I don’t really see the G-Shock as a competitor to these smartwatches, but instead to more watch-like models like the Garmin Vivomove Trend and the Fitbit Sense 2, especially if you really value the fitness aspect. It’s also a far better choice for watch fans over a fitness band from brands like Fitbit, with its classic styling and immense durability. You can wear it with just about any outfit, and it looks great.
The G-Shock DW-H5600 is quite a confusing watch. On one hand, it’s the ideal fitness-tracking G-Shock, as it’s light, modestly sized, and comfortable, plus it has a heart rate sensor for relatively comprehensive fitness and activity tracking. But on the other, it’s likely to need charging once a week, it doesn’t integrate with other key fitness platforms, the controls will seem antiquated to some, and it costs as much as some excellent full touchscreen smartwatches.
G-Shock fans and people who want to wear a good, non-touchscreen watch will like it, but only if they don’t expect to use much more than fairly basic fitness tracking now or in the future. Anyone used to an Apple Watch will find the controls annoying. The fact that the solar power — such a great benefit on the GBD-200, for example — doesn’t seem to have the guts to solely energize the watch means you’ll have to charge it on a regular basis, much like you will with a Garmin Vivomove Trend, Polar Pacer Pro, or other watch-like fitness smartwatches.
It is the connected fitness watch for active people who have always loved the idea of life with a G-Shock.
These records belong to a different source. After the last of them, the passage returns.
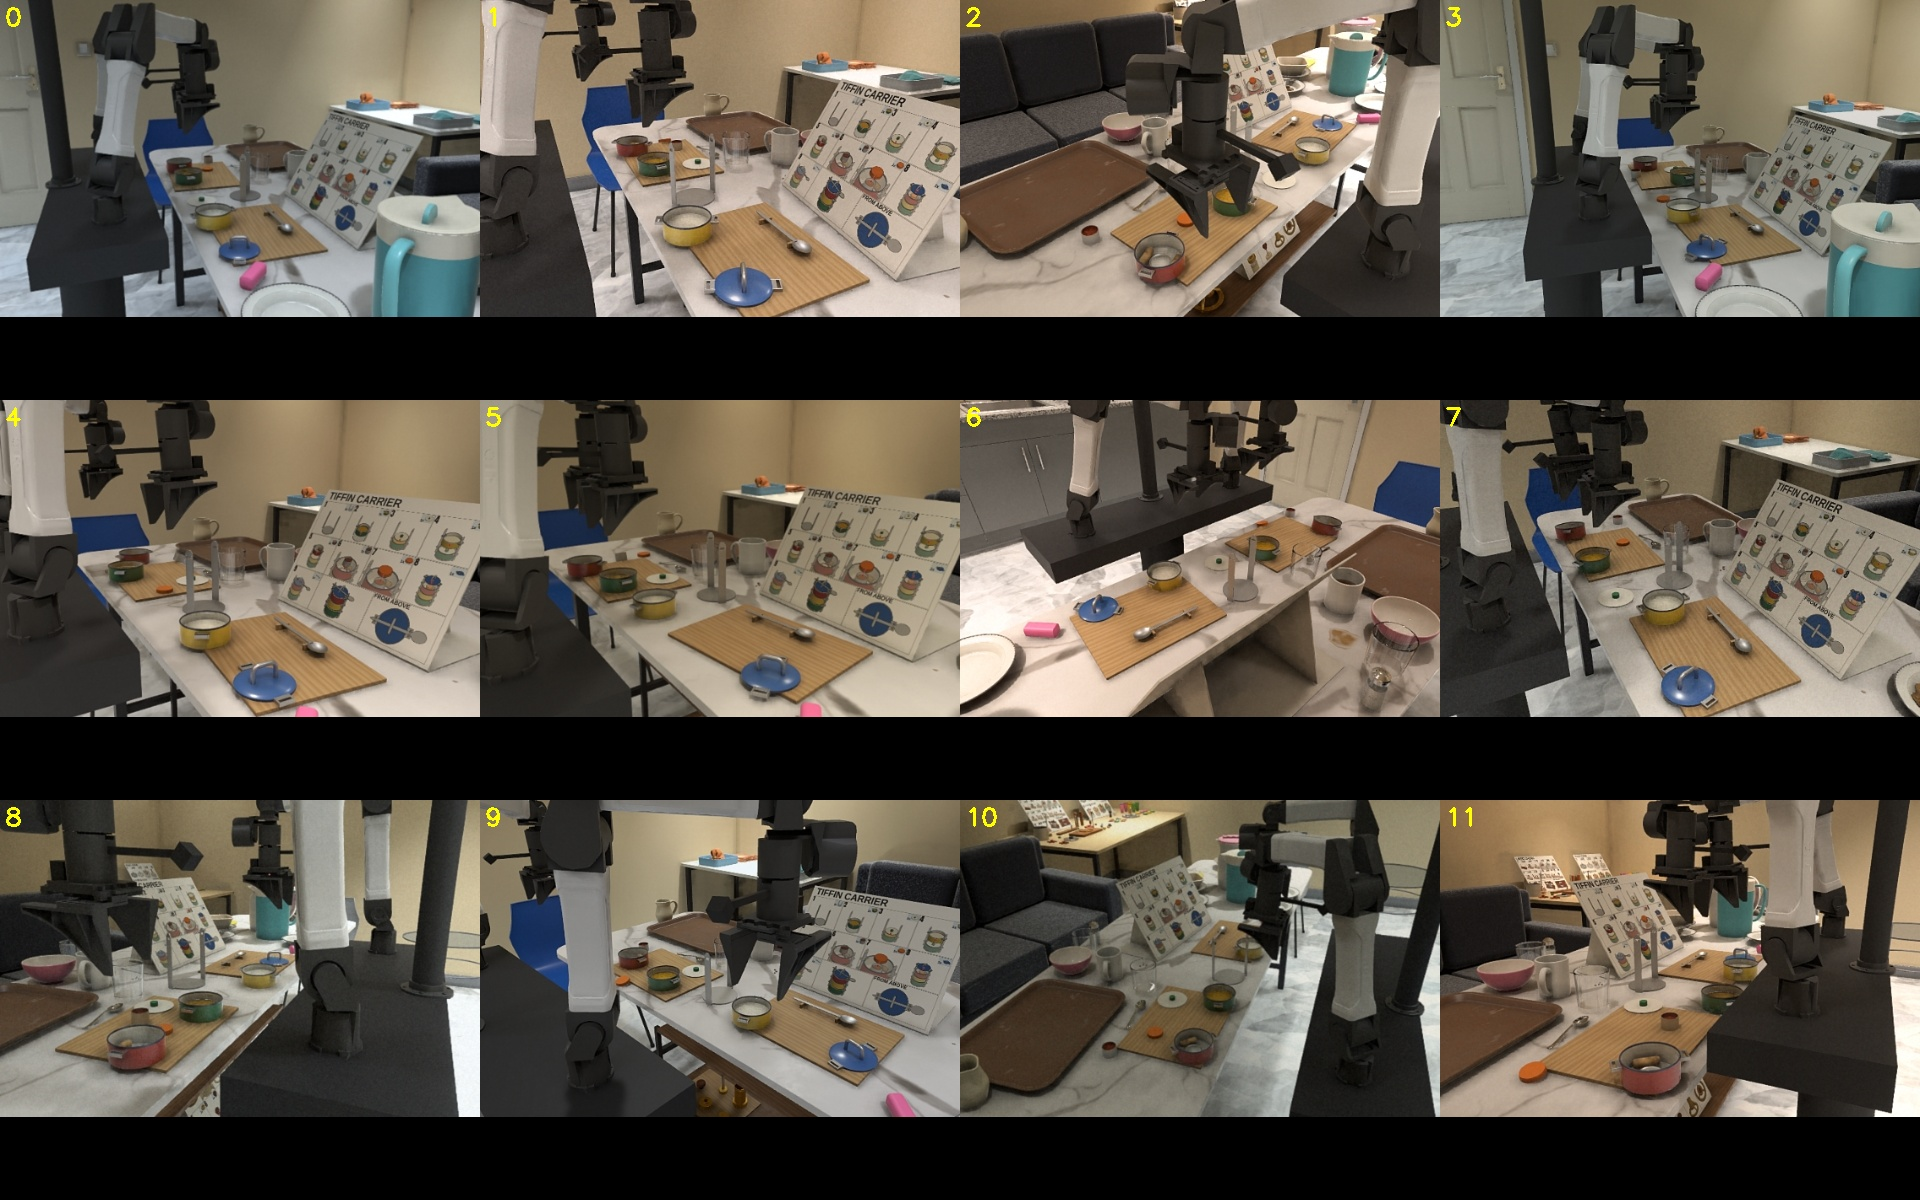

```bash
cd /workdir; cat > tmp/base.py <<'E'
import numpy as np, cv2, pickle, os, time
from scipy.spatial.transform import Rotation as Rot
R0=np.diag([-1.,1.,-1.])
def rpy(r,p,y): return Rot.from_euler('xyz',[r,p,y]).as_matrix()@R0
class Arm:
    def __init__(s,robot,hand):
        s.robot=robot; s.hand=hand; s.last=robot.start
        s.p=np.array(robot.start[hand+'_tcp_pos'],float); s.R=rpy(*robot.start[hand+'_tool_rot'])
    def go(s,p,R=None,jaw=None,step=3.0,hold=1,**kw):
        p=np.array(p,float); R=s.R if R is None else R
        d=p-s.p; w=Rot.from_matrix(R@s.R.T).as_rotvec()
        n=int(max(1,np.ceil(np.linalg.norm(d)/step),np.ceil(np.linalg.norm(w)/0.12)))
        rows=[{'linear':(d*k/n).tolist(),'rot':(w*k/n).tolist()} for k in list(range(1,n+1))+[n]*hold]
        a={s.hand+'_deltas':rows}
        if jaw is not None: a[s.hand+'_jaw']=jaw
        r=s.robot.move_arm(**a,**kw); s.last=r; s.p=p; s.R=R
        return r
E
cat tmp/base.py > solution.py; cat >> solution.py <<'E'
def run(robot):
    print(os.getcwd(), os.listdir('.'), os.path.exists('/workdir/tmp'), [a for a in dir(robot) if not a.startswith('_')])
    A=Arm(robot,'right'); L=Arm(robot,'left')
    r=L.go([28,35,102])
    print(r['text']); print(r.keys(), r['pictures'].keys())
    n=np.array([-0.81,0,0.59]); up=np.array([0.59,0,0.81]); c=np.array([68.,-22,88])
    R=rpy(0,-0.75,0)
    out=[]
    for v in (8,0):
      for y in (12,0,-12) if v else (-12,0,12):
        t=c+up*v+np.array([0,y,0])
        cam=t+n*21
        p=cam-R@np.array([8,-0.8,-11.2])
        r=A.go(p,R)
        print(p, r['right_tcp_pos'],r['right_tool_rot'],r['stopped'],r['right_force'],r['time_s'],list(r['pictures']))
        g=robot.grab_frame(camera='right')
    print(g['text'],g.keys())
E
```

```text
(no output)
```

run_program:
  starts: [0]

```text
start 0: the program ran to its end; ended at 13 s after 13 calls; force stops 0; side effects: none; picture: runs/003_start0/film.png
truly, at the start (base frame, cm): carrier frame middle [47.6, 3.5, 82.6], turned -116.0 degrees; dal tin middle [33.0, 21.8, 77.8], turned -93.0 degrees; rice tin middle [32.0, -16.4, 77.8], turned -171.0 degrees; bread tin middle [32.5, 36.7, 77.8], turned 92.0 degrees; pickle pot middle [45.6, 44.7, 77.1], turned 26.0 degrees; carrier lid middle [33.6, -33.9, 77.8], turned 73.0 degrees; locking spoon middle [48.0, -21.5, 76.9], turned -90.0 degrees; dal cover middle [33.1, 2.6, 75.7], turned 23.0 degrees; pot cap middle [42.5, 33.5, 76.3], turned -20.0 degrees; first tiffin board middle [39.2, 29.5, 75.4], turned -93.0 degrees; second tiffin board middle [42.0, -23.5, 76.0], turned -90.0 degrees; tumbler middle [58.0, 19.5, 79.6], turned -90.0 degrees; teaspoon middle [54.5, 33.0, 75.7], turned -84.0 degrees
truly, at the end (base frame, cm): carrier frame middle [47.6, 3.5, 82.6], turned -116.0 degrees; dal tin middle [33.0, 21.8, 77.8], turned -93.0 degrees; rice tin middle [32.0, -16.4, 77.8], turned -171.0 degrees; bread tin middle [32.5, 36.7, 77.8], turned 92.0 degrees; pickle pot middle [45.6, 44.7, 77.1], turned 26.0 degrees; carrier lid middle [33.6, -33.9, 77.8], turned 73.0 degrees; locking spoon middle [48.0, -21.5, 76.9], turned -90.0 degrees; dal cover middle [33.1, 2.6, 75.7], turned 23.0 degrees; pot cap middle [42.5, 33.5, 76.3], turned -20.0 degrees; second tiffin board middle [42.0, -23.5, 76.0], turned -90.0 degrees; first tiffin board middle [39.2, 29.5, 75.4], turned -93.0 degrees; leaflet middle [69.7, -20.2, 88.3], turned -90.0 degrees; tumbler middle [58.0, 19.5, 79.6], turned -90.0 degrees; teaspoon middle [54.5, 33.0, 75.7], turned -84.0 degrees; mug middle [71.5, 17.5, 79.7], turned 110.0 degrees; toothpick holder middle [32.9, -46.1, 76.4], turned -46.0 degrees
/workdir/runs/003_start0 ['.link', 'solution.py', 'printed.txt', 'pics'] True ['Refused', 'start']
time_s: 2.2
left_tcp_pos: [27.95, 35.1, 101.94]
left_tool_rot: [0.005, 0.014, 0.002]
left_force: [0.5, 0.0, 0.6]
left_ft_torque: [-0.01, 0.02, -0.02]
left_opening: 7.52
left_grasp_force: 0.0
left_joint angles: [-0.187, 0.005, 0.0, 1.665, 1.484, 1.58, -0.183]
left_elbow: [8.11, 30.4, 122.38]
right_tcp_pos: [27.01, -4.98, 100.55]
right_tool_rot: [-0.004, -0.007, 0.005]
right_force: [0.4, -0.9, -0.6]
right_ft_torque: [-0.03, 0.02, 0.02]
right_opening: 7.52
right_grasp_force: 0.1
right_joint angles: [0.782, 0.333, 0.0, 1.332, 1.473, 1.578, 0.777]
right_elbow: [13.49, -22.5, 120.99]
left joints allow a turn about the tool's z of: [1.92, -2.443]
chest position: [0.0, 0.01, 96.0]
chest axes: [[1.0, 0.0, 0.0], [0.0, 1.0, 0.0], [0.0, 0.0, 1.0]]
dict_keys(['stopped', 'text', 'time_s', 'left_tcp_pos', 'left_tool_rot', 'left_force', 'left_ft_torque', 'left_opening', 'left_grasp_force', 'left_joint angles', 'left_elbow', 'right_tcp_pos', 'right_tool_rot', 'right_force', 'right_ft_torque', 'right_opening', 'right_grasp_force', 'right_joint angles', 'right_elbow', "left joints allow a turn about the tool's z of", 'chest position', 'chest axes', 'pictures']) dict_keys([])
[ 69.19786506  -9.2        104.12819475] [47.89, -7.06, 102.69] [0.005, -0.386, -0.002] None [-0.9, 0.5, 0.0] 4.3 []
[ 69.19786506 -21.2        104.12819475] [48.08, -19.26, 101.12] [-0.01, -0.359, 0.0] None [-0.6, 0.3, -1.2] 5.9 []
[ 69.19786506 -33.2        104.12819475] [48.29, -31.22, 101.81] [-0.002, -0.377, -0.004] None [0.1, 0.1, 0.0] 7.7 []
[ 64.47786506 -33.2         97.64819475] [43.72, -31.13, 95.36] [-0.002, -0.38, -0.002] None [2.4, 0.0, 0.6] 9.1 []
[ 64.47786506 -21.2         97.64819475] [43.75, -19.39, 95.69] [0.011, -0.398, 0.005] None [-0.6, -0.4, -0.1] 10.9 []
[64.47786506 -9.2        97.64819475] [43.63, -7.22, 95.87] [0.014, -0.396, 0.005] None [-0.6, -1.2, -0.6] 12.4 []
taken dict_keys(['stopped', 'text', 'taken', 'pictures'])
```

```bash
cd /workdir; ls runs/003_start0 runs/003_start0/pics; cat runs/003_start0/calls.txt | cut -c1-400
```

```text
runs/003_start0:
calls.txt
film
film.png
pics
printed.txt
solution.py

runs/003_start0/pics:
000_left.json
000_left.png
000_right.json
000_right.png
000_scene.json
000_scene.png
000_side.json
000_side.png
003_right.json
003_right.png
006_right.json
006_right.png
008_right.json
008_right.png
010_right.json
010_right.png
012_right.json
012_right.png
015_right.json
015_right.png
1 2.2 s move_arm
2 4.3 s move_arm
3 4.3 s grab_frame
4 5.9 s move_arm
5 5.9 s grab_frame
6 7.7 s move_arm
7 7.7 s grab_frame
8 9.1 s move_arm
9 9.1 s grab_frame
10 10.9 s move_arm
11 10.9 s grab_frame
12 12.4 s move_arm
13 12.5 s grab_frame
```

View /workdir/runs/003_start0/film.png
The G-Shock DW-5600 is right on the crossover point between how far Casio can take its non-touchscreen connected watches — in terms of ability, battery, design, and price — and us just telling you to buy a full touchscreen watch because it’s easier to use, does more, and it’ll be better for you in the long run. I really like the G-Shock DW-H5600, but if I really wanted a good $300 activity-tracking watch that would spur me on and grow with me in the future, I’d probably pick the Apple Watch SE 2 or Garmin Vivomove Trend instead. Or, I’d make do with the Oura Ring, which tracks basic workouts without a problem, is better at sleep tracking, has an excellent app, and has strong battery life. That way, my wrist is free to wear any G-Shock at all.
I’m not sure the H5600 is quite good enough to be the G-Shock to usurp its full smartwatch competition, but it is the connected fitness watch for active people who have always loved the idea of life with a G-Shock but couldn’t previously deal with the size.